分かれ道の先で 4/6

「おい蜂須賀! テメエなにサボってんだよ!」


 それは、私を回収するはずの蜂須賀と、『暗殺銃』の小菅こすがの女2人だった。


「おお? この声は帆花ちゃん! いやいや! 時間つぶししてただけだから!」

「嘘つくな!」


 蜂須賀の登場に動揺したのか銃撃が止まって、私はその隙にまたさっきの要領で3人を仕留めた。


 前方の扉が開いていたので、どうやらそこで小菅とよろしくやって待っていたらしい。


 それを確認したところで、また追加の兵隊が3人出てきて弾幕を張ってきた。


「ちょっと芙蓉ふよう! どういう状況なのよこれ!」

「蜂須賀! 説明してやれ!」

「はいよ!」


 多分蜂須賀が説明している間が開いて、


「ちょっとー! 何に巻き込んでくれてんのよ!」


 とんでもない面倒事に巻き込まれた事を知った、小菅がキーキーとやかましくブチ切れてきた。


「知らねえよ! 恨むなら腰振られに来たお前の運を恨め!」

「まあまあ! 2人とも!」

「元はと言えばあんたが誘ったんでしょ!」

「乗ったのはオメーだろ! というか、この前のうんざり、みてーな態度は嘘か!」

「あっ、明日1日オフだから良いのよ!」

「どっぷりはまってんじゃねーか!」

「仕方ないじゃない! 下手にキメてやるより気持ちいいんだもの!」

「まあ良い! とりあえず乗りかかった船だ、てめーら手伝え!」


 銃声がこっちに近づいてきたので、そんなクソみてえな不毛なやりとりをぶった切って、色ボケコンビに半分命令する様にそう頼んだ。

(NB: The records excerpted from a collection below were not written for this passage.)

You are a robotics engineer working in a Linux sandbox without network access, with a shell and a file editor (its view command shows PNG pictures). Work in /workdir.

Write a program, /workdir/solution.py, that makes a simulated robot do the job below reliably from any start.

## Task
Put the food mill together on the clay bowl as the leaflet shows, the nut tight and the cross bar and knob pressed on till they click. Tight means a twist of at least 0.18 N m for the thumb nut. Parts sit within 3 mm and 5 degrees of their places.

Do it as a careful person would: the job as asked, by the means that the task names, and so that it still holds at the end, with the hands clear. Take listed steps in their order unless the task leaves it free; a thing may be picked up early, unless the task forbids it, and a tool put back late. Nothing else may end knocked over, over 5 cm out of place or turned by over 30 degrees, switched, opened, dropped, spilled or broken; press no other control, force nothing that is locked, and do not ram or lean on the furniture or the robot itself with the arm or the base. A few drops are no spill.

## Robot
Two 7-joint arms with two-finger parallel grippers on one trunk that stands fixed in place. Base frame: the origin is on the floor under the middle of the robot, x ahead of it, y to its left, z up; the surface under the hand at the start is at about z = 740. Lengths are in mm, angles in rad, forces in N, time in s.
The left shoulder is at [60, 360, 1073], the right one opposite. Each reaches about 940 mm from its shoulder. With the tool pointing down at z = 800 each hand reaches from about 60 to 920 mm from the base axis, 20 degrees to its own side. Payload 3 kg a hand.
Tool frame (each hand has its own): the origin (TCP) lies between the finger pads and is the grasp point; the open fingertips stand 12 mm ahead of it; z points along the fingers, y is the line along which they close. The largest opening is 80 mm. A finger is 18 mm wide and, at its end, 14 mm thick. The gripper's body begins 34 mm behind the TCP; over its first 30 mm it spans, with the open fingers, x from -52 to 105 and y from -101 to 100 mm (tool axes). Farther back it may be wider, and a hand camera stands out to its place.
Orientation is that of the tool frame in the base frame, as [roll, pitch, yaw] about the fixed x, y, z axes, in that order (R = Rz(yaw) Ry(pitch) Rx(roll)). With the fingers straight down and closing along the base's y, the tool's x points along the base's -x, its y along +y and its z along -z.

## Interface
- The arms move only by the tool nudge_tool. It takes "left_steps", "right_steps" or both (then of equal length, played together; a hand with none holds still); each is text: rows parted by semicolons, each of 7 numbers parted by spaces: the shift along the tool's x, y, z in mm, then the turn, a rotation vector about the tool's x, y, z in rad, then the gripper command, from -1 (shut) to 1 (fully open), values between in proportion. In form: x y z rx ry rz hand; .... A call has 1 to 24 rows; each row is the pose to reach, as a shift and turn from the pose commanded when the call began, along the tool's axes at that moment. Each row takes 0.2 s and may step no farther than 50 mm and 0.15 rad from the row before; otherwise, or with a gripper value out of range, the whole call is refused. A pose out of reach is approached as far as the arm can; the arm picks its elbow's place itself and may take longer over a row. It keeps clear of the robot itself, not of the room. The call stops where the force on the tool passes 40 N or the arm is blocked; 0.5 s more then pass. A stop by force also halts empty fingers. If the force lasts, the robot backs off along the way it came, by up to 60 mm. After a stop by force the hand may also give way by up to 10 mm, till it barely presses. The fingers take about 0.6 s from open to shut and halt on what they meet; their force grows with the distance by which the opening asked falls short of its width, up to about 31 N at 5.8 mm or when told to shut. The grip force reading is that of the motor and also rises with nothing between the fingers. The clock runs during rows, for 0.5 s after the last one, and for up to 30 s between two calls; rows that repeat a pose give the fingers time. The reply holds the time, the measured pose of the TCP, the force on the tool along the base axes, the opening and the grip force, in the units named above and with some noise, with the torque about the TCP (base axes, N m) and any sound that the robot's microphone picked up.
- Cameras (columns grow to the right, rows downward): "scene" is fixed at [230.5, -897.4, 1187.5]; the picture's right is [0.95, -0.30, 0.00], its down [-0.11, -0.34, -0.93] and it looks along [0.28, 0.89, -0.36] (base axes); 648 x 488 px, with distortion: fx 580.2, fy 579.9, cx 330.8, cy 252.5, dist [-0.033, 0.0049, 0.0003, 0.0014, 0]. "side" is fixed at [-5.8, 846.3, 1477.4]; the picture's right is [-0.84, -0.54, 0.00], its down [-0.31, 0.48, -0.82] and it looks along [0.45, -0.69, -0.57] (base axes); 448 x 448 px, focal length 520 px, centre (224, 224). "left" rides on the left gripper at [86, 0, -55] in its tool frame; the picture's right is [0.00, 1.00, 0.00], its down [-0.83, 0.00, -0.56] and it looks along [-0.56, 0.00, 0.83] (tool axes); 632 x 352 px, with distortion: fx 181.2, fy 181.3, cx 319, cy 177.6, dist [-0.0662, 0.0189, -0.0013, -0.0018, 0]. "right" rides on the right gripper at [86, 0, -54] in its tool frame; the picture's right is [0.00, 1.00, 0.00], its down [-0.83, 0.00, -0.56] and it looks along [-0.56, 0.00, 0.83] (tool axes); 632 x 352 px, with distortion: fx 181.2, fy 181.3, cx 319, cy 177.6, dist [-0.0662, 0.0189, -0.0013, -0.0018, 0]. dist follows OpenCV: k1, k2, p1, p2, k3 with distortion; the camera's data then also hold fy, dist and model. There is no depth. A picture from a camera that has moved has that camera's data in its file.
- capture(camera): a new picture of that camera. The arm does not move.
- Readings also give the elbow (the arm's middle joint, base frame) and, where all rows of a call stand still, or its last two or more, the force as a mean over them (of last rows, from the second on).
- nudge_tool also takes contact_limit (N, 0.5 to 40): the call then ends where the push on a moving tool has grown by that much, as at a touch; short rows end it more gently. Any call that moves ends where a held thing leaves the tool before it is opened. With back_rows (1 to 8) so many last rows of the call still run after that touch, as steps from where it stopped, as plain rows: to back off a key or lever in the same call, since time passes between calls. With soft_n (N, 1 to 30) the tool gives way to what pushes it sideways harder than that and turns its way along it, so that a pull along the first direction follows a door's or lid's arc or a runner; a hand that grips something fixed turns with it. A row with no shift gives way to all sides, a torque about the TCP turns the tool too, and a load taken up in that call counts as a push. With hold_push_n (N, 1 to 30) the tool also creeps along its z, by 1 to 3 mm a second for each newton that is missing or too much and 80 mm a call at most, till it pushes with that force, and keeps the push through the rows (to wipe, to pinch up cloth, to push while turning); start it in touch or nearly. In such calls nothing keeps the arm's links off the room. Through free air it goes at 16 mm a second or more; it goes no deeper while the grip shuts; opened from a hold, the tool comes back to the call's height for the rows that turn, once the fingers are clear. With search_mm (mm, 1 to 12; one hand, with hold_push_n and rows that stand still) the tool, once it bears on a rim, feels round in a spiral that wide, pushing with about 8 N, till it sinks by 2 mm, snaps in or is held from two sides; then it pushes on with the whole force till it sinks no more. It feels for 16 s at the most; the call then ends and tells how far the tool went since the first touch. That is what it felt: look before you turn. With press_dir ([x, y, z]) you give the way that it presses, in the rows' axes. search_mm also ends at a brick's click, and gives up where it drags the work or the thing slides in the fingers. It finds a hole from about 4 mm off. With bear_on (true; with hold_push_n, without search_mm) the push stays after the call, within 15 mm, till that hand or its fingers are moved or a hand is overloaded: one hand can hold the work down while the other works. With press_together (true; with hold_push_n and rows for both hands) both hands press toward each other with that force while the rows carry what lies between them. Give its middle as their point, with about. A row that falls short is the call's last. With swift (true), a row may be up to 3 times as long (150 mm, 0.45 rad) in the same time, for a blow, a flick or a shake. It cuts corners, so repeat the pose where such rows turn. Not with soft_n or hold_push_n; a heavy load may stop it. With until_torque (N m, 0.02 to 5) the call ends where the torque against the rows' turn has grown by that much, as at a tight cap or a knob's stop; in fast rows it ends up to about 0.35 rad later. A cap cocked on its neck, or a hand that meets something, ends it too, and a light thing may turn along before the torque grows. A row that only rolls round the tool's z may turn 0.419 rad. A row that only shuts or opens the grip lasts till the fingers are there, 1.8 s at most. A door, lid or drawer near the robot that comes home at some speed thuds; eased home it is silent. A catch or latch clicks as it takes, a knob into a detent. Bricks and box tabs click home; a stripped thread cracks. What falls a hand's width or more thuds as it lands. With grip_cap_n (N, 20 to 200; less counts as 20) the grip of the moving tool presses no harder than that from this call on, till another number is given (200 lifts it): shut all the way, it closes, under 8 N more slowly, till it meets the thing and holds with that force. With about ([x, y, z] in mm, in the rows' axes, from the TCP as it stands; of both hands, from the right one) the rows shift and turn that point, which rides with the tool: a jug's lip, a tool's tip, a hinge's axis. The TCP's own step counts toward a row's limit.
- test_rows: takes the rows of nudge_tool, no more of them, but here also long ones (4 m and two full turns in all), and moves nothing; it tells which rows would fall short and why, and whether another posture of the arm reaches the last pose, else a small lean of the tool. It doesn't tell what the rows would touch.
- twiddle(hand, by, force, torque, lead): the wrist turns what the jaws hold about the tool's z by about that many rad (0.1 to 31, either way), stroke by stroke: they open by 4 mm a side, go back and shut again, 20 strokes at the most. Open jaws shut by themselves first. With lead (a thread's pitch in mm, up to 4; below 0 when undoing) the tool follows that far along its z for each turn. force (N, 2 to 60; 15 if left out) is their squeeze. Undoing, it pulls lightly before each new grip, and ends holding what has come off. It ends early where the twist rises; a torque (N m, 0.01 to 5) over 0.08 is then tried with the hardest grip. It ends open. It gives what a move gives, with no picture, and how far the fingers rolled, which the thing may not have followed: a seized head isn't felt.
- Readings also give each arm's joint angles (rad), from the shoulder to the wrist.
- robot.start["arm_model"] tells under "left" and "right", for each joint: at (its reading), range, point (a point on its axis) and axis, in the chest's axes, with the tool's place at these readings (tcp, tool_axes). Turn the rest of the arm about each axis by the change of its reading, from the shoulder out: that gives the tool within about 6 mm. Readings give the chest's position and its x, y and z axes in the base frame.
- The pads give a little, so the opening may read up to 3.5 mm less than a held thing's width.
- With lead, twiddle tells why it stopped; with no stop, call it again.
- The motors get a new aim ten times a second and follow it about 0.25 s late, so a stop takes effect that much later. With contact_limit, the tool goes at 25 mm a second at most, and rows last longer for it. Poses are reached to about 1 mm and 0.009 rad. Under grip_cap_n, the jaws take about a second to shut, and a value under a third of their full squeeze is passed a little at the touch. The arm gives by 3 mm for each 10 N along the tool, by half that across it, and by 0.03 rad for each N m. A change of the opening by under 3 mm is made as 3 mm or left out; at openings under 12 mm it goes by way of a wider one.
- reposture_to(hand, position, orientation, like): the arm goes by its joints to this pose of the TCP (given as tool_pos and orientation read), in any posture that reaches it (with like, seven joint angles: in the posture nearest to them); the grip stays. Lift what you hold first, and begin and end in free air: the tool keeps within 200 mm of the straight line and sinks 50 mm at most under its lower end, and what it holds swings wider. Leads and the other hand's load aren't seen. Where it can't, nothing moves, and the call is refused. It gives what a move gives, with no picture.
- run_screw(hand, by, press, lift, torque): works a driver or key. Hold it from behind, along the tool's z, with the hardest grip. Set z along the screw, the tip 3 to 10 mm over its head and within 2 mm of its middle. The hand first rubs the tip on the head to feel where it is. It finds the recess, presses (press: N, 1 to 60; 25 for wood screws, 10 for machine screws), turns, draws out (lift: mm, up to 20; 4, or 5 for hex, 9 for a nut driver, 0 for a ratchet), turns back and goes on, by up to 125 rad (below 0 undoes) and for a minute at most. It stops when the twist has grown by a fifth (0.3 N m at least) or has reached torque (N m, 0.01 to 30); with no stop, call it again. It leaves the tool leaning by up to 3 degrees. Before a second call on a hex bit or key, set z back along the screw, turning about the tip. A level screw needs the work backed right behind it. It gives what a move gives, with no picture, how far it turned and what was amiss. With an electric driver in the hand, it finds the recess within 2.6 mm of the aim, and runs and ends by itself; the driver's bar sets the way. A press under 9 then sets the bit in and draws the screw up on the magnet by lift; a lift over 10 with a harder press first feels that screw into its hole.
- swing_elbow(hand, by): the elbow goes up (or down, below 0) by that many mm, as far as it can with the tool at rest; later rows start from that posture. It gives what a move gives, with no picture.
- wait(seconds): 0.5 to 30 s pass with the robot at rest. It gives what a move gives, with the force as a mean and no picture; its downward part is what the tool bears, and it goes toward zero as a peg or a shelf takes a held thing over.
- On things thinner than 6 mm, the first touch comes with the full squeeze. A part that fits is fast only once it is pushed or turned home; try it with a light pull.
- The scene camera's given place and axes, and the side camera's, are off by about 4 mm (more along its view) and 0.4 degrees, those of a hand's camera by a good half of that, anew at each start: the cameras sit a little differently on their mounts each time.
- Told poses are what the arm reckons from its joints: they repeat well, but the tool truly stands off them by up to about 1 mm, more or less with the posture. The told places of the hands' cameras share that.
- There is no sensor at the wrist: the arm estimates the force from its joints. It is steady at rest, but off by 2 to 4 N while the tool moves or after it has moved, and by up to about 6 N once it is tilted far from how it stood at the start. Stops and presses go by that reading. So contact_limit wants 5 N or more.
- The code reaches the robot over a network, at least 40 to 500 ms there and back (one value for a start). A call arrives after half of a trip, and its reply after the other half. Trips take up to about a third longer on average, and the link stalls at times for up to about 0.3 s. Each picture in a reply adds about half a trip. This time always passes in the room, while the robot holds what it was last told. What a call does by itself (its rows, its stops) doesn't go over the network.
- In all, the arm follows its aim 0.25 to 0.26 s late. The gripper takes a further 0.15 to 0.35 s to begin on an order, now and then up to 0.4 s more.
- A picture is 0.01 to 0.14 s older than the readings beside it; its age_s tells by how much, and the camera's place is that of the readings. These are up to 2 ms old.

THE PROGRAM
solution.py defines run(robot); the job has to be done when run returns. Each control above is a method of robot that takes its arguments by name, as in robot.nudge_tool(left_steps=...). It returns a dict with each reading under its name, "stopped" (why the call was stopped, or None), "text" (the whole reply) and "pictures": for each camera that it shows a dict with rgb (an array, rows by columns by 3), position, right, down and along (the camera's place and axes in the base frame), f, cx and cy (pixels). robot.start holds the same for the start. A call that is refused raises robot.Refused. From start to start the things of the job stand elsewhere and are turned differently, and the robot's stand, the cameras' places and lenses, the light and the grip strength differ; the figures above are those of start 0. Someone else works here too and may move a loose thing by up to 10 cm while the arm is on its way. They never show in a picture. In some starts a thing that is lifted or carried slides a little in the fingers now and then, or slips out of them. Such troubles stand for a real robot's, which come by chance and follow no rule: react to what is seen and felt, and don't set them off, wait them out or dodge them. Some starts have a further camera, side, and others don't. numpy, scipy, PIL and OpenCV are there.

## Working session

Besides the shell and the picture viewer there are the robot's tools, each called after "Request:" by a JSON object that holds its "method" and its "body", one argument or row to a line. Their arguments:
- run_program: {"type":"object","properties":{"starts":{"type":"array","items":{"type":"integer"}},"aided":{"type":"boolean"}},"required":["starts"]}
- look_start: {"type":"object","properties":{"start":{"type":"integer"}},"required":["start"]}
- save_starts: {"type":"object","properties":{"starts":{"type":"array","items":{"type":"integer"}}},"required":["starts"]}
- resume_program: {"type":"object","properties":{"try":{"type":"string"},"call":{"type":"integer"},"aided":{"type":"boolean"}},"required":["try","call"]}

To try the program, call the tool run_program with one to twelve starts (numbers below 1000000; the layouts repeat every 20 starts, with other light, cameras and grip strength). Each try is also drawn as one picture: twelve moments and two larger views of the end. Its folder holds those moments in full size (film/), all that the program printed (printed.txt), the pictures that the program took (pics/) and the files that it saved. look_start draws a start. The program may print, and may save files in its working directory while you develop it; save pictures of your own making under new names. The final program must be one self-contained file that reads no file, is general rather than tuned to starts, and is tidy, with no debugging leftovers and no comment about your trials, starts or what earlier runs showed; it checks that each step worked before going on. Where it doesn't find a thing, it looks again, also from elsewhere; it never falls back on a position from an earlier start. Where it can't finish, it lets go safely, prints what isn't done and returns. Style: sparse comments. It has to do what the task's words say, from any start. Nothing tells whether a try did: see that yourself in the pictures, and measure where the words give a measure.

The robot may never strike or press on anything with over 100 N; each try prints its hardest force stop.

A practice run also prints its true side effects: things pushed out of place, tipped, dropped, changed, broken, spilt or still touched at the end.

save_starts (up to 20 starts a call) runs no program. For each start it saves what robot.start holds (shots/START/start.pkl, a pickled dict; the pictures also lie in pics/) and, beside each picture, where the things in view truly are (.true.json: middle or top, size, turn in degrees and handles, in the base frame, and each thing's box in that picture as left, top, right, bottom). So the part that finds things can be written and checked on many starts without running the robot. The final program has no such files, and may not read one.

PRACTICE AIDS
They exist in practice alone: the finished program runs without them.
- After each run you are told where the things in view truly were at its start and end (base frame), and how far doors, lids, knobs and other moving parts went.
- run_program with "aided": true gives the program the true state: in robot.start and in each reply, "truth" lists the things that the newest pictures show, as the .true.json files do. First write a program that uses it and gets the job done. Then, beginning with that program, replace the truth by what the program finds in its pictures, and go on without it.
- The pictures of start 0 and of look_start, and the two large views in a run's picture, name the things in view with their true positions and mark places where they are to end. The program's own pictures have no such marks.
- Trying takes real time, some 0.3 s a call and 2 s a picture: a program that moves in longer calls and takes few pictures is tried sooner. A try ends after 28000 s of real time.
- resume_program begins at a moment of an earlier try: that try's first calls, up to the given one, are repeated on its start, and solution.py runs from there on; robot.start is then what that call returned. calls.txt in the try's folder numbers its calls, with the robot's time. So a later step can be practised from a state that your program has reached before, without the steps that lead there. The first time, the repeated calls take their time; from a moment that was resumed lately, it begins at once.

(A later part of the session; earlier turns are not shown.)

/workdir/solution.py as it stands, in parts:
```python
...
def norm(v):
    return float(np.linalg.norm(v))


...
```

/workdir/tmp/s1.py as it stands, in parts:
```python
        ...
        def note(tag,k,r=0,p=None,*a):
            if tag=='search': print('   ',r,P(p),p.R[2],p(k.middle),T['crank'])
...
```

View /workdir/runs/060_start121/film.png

「ひゃっほう! 帆花ちゃんの頼みなら全力出しちゃうぜ!」

「弾代出しなさいよね!」

「『情報屋』に請求してくれ!」

「全力出しちゃうぜ!」

「了解!」

「無視しないでぴょん!」


 蜂須賀のアニメみたいな裏声は無視して、小菅にだけそう答えた。


「……」


 アホが飽きて黙ったところで、また弾幕が薄くなったので、私は銃と顔を出して援護で撃ってるやつ2人の眉間を撃ち抜いた。


 それに一瞬遅れて、リボルバーの派手な発砲音と、22口径の地味めなそれが続いて、弾倉を交換して出てきたあと2人をそれぞれ仕留めた。

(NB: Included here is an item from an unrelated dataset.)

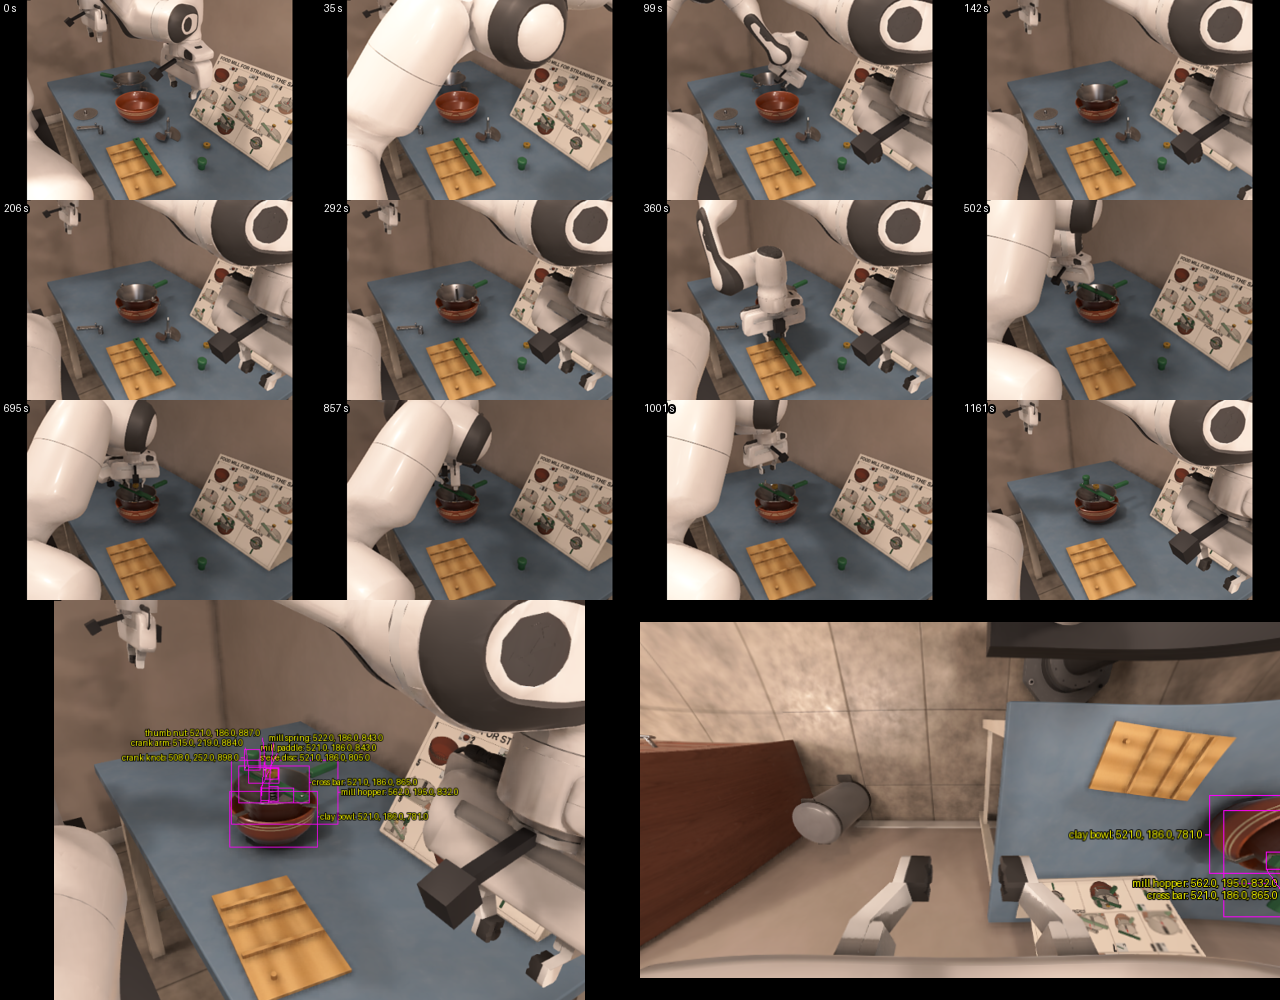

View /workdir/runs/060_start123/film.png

 弾の心配が無くなって、3人がかりで12人程仕留めた頃には、相手も流石に学習して撃つときに顔を出さなくなった。


 当然、そんな小細工をすると射撃の精度が落ちるので、私は余裕で身体を半分ほど乗り出した。


「舐めてんじゃねえぞ! このオキアミ共が!」


 ゴーグル型の眼鏡を取って、左目の超視力で3つの銃口の位置を見ると、それぞれに銃弾を正確に撃ち込んだ。


「ぎゃあ!」

「ぐがあ!」

「ぐばッ!」


 狙い通り小銃が暴発したようで、相手の血しぶきが角の壁に飛んだ。


「ひッ!」


 後ろに控えているであろうヤツが、それにビビった様でなんとも情けない怯え声を出した。


「そこか!」


 私はその声の位置に向かって高めと低めに2発撃ち、角の影に向かって行く様、2回壁を跳弾させた。


「あがっ!?」


 声の主らしき短い断末魔だんまつまと、どしゃ、という鈍い音がした。


「こんなもん、一発ヤる引き換えに――」


 うるせえくたばれ、このタマから生まれたクソ野郎が。


「なるぎゃああああ」


 ふざけた事を抜かしたヤツに、同じ方法で鉛玉を喰らわせた。


「ば、化け物……っ!」

「うわああああ!」


 他の後続が、それを見て完全にじ気づいたらしく、若い男のつぶやきと同時に逃げていく足音がした。


「ケッ、この腰抜け共が」

「芙蓉あんた、チャカ撃ちの変態具合に磨きかかってない?」


 んだと、小菅テメエこのヤロー。


 変態呼ばわりされたのは置いといて、中途半端に穿いた作業着ズボンからケツがでている蜂須賀を連れて、侵入口の様子を見に行った私は、警戒しながら角から頭を出す。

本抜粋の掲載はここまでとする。